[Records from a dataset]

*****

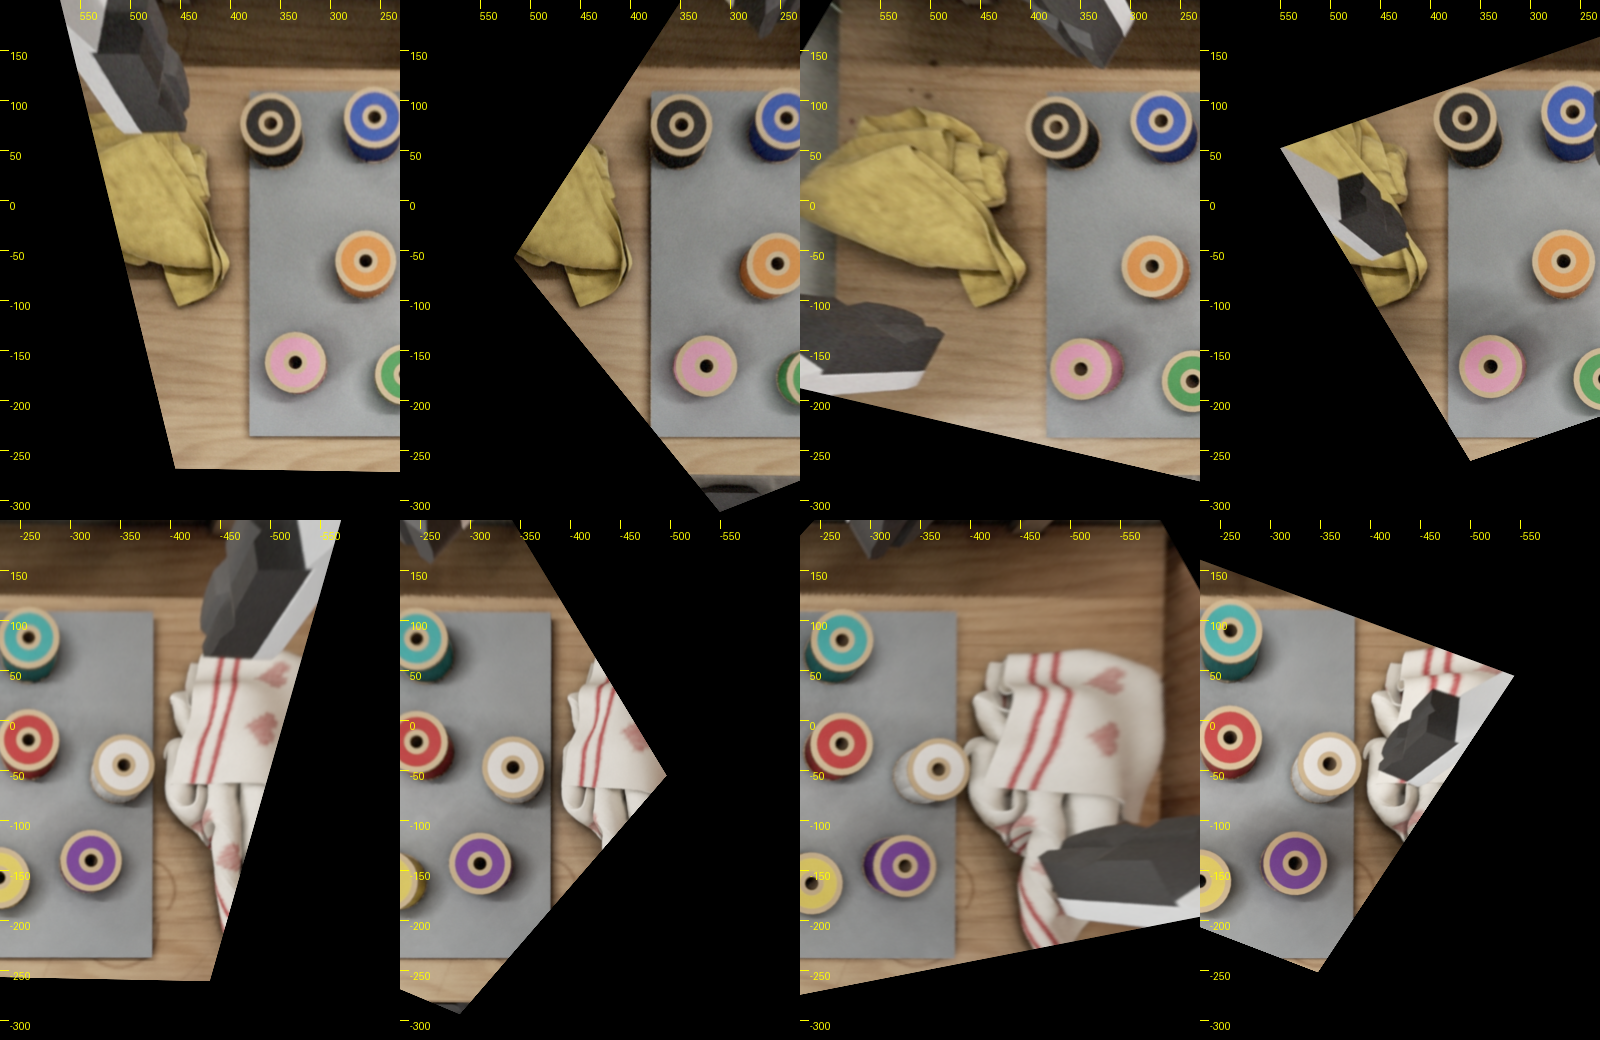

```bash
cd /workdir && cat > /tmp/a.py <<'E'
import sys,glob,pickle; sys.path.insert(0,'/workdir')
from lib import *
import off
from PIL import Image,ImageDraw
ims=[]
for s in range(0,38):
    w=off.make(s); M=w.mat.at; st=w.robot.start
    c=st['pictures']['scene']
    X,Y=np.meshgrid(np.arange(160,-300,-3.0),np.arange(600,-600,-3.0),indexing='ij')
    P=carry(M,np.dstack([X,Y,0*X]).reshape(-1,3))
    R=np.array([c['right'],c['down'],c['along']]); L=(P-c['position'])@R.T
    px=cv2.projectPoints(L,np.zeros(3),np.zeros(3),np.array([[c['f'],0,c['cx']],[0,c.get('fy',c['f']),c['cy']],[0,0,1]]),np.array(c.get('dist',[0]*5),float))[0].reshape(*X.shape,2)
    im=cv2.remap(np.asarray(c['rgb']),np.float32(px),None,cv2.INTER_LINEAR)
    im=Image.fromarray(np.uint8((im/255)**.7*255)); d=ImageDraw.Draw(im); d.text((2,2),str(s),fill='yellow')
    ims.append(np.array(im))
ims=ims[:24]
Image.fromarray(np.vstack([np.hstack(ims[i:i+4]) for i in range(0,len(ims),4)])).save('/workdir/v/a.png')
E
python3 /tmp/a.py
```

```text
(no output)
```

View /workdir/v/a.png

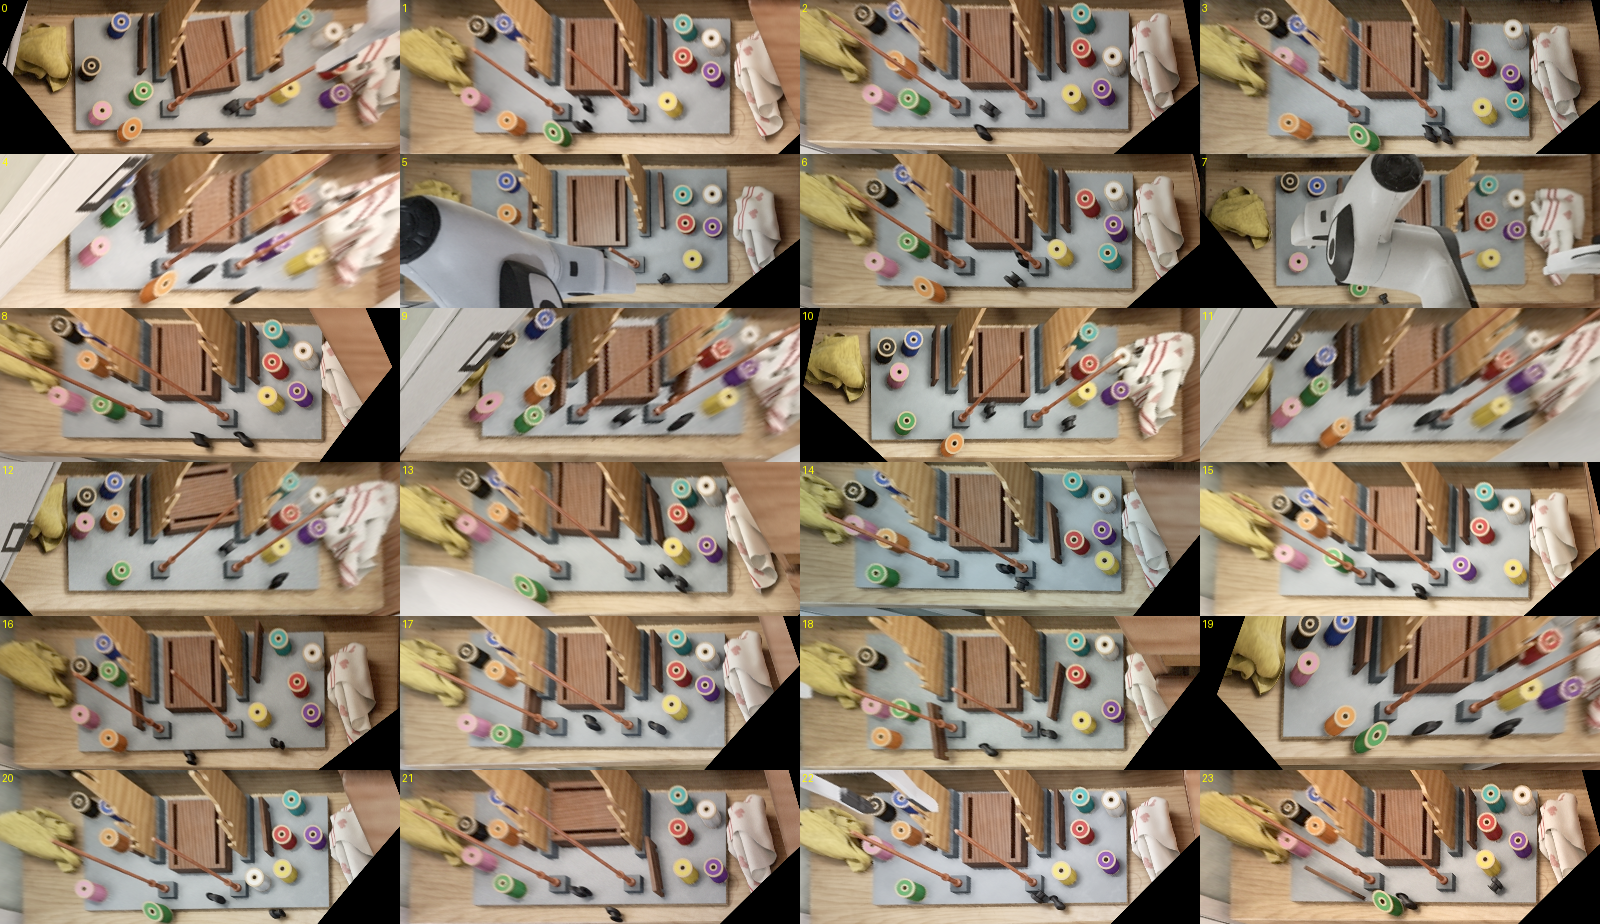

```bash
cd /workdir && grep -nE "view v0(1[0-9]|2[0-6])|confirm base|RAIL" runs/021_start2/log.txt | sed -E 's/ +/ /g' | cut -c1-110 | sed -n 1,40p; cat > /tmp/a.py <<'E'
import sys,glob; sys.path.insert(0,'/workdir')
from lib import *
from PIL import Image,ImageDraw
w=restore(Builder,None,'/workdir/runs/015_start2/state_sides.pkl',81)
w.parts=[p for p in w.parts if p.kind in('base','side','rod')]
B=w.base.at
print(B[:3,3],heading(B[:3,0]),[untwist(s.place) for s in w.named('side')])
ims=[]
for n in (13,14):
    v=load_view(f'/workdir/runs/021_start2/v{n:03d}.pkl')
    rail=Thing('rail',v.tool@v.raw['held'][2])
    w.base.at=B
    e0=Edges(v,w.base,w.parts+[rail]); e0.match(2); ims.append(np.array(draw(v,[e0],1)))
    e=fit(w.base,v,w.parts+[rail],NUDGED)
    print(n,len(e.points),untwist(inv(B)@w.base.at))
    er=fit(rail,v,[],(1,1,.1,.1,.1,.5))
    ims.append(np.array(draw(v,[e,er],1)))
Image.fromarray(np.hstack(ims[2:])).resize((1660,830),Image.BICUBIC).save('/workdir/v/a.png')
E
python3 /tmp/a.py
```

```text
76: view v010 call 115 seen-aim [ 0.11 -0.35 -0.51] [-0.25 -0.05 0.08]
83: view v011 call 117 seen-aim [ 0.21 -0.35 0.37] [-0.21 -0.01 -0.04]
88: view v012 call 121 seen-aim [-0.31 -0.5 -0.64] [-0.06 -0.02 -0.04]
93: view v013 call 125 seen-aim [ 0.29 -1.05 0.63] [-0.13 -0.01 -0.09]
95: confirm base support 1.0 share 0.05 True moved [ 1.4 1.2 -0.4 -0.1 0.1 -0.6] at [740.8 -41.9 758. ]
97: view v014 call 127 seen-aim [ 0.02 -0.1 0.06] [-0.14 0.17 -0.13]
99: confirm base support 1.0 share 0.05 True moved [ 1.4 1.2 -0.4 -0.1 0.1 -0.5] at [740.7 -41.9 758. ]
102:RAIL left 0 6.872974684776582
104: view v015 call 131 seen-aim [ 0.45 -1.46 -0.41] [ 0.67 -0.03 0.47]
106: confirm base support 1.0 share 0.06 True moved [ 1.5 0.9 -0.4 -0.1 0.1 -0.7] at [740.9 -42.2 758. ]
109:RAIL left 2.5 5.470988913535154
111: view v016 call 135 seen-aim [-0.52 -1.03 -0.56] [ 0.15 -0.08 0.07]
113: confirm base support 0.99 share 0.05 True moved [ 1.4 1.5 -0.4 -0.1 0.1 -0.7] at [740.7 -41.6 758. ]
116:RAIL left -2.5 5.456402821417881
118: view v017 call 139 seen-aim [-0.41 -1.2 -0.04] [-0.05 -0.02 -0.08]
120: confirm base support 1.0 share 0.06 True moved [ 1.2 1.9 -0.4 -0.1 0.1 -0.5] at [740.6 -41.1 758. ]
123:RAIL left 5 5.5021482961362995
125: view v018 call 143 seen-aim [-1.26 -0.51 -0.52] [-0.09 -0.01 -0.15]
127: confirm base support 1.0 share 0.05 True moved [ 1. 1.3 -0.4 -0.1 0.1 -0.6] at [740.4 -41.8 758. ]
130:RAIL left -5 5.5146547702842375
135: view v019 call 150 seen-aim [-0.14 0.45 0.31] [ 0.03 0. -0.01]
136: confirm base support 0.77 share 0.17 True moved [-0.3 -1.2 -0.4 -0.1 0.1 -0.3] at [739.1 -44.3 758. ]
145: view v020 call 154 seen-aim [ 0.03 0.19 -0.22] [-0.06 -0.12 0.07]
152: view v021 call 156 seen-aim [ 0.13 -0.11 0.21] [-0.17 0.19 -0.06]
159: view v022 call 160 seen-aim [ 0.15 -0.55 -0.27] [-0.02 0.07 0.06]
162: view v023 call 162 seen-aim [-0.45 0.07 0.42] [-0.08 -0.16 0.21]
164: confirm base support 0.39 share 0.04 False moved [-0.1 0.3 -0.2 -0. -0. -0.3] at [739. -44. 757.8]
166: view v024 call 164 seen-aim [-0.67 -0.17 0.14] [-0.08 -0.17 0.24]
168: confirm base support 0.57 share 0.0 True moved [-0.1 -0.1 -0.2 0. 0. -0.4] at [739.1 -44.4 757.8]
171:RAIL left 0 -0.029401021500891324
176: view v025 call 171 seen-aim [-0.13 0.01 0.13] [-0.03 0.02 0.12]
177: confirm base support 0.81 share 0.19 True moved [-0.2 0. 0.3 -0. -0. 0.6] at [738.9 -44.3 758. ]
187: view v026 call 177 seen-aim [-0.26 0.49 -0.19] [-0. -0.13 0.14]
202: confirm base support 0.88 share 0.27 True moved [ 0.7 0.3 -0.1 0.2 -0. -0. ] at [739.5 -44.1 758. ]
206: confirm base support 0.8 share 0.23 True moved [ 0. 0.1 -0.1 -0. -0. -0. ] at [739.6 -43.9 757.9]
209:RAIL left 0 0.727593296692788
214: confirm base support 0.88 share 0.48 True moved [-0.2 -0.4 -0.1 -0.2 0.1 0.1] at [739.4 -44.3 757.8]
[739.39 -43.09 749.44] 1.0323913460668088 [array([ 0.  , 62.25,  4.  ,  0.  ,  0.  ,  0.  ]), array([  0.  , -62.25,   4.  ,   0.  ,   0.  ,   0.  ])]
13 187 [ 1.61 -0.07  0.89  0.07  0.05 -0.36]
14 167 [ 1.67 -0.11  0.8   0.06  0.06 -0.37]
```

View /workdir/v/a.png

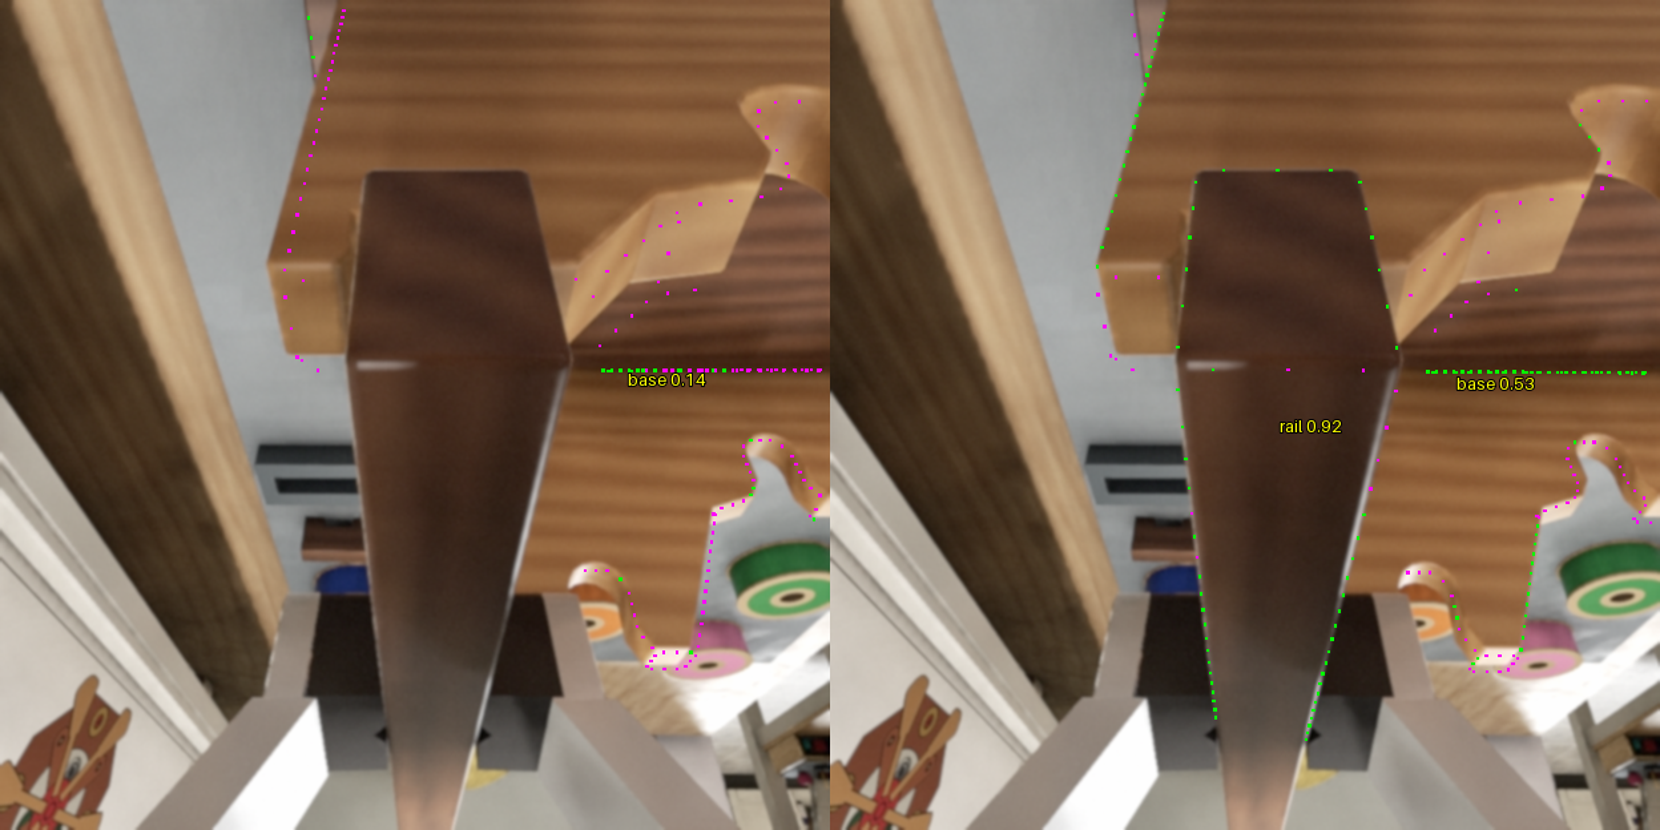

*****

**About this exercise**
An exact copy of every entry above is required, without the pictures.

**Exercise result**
```bash
cd /workdir && cat > /tmp/a.py <<'E'
import sys,glob,pickle; sys.path.insert(0,'/workdir')
from lib import *
import off
from PIL import Image,ImageDraw
ims=[]
for s in range(0,38):
    w=off.make(s); M=w.mat.at; st=w.robot.start
    c=st['pictures']['scene']
    X,Y=np.meshgrid(np.arange(160,-300,-3.0),np.arange(600,-600,-3.0),indexing='ij')
    P=carry(M,np.dstack([X,Y,0*X]).reshape(-1,3))
    R=np.array([c['right'],c['down'],c['along']]); L=(P-c['position'])@R.T
    px=cv2.projectPoints(L,np.zeros(3),np.zeros(3),np.array([[c['f'],0,c['cx']],[0,c.get('fy',c['f']),c['cy']],[0,0,1]]),np.array(c.get('dist',[0]*5),float))[0].reshape(*X.shape,2)
    im=cv2.remap(np.asarray(c['rgb']),np.float32(px),None,cv2.INTER_LINEAR)
    im=Image.fromarray(np.uint8((im/255)**.7*255)); d=ImageDraw.Draw(im); d.text((2,2),str(s),fill='yellow')
    ims.append(np.array(im))
ims=ims[:24]
Image.fromarray(np.vstack([np.hstack(ims[i:i+4]) for i in range(0,len(ims),4)])).save('/workdir/v/a.png')
E
python3 /tmp/a.py
```

```text
(no output)
```

View /workdir/v/a.png


```bash
cd /workdir && grep -nE "view v0(1[0-9]|2[0-6])|confirm base|RAIL" runs/021_start2/log.txt | sed -E 's/ +/ /g' | cut -c1-110 | sed -n 1,40p; cat > /tmp/a.py <<'E'
import sys,glob; sys.path.insert(0,'/workdir')
from lib import *
from PIL import Image,ImageDraw
w=restore(Builder,None,'/workdir/runs/015_start2/state_sides.pkl',81)
w.parts=[p for p in w.parts if p.kind in('base','side','rod')]
B=w.base.at
print(B[:3,3],heading(B[:3,0]),[untwist(s.place) for s in w.named('side')])
ims=[]
for n in (13,14):
    v=load_view(f'/workdir/runs/021_start2/v{n:03d}.pkl')
    rail=Thing('rail',v.tool@v.raw['held'][2])
    w.base.at=B
    e0=Edges(v,w.base,w.parts+[rail]); e0.match(2); ims.append(np.array(draw(v,[e0],1)))
    e=fit(w.base,v,w.parts+[rail],NUDGED)
    print(n,len(e.points),untwist(inv(B)@w.base.at))
    er=fit(rail,v,[],(1,1,.1,.1,.1,.5))
    ims.append(np.array(draw(v,[e,er],1)))
Image.fromarray(np.hstack(ims[2:])).resize((1660,830),Image.BICUBIC).save('/workdir/v/a.png')
E
python3 /tmp/a.py
```

```text
76: view v010 call 115 seen-aim [ 0.11 -0.35 -0.51] [-0.25 -0.05 0.08]
83: view v011 call 117 seen-aim [ 0.21 -0.35 0.37] [-0.21 -0.01 -0.04]
88: view v012 call 121 seen-aim [-0.31 -0.5 -0.64] [-0.06 -0.02 -0.04]
93: view v013 call 125 seen-aim [ 0.29 -1.05 0.63] [-0.13 -0.01 -0.09]
95: confirm base support 1.0 share 0.05 True moved [ 1.4 1.2 -0.4 -0.1 0.1 -0.6] at [740.8 -41.9 758. ]
97: view v014 call 127 seen-aim [ 0.02 -0.1 0.06] [-0.14 0.17 -0.13]
99: confirm base support 1.0 share 0.05 True moved [ 1.4 1.2 -0.4 -0.1 0.1 -0.5] at [740.7 -41.9 758. ]
102:RAIL left 0 6.872974684776582
104: view v015 call 131 seen-aim [ 0.45 -1.46 -0.41] [ 0.67 -0.03 0.47]
106: confirm base support 1.0 share 0.06 True moved [ 1.5 0.9 -0.4 -0.1 0.1 -0.7] at [740.9 -42.2 758. ]
109:RAIL left 2.5 5.470988913535154
111: view v016 call 135 seen-aim [-0.52 -1.03 -0.56] [ 0.15 -0.08 0.07]
113: confirm base support 0.99 share 0.05 True moved [ 1.4 1.5 -0.4 -0.1 0.1 -0.7] at [740.7 -41.6 758. ]
116:RAIL left -2.5 5.456402821417881
118: view v017 call 139 seen-aim [-0.41 -1.2 -0.04] [-0.05 -0.02 -0.08]
120: confirm base support 1.0 share 0.06 True moved [ 1.2 1.9 -0.4 -0.1 0.1 -0.5] at [740.6 -41.1 758. ]
123:RAIL left 5 5.5021482961362995
125: view v018 call 143 seen-aim [-1.26 -0.51 -0.52] [-0.09 -0.01 -0.15]
127: confirm base support 1.0 share 0.05 True moved [ 1. 1.3 -0.4 -0.1 0.1 -0.6] at [740.4 -41.8 758. ]
130:RAIL left -5 5.5146547702842375
135: view v019 call 150 seen-aim [-0.14 0.45 0.31] [ 0.03 0. -0.01]
136: confirm base support 0.77 share 0.17 True moved [-0.3 -1.2 -0.4 -0.1 0.1 -0.3] at [739.1 -44.3 758. ]
145: view v020 call 154 seen-aim [ 0.03 0.19 -0.22] [-0.06 -0.12 0.07]
152: view v021 call 156 seen-aim [ 0.13 -0.11 0.21] [-0.17 0.19 -0.06]
159: view v022 call 160 seen-aim [ 0.15 -0.55 -0.27] [-0.02 0.07 0.06]
162: view v023 call 162 seen-aim [-0.45 0.07 0.42] [-0.08 -0.16 0.21]
164: confirm base support 0.39 share 0.04 False moved [-0.1 0.3 -0.2 -0. -0. -0.3] at [739. -44. 757.8]
166: view v024 call 164 seen-aim [-0.67 -0.17 0.14] [-0.08 -0.17 0.24]
168: confirm base support 0.57 share 0.0 True moved [-0.1 -0.1 -0.2 0. 0. -0.4] at [739.1 -44.4 757.8]
171:RAIL left 0 -0.029401021500891324
176: view v025 call 171 seen-aim [-0.13 0.01 0.13] [-0.03 0.02 0.12]
177: confirm base support 0.81 share 0.19 True moved [-0.2 0. 0.3 -0. -0. 0.6] at [738.9 -44.3 758. ]
187: view v026 call 177 seen-aim [-0.26 0.49 -0.19] [-0. -0.13 0.14]
202: confirm base support 0.88 share 0.27 True moved [ 0.7 0.3 -0.1 0.2 -0. -0. ] at [739.5 -44.1 758. ]
206: confirm base support 0.8 share 0.23 True moved [ 0. 0.1 -0.1 -0. -0. -0. ] at [739.6 -43.9 757.9]
209:RAIL left 0 0.727593296692788
214: confirm base support 0.88 share 0.48 True moved [-0.2 -0.4 -0.1 -0.2 0.1 0.1] at [739.4 -44.3 757.8]
[739.39 -43.09 749.44] 1.0323913460668088 [array([ 0.  , 62.25,  4.  ,  0.  ,  0.  ,  0.  ]), array([  0.  , -62.25,   4.  ,   0.  ,   0.  ,   0.  ])]
13 187 [ 1.61 -0.07  0.89  0.07  0.05 -0.36]
14 167 [ 1.67 -0.11  0.8   0.06  0.06 -0.37]
```

View /workdir/v/a.png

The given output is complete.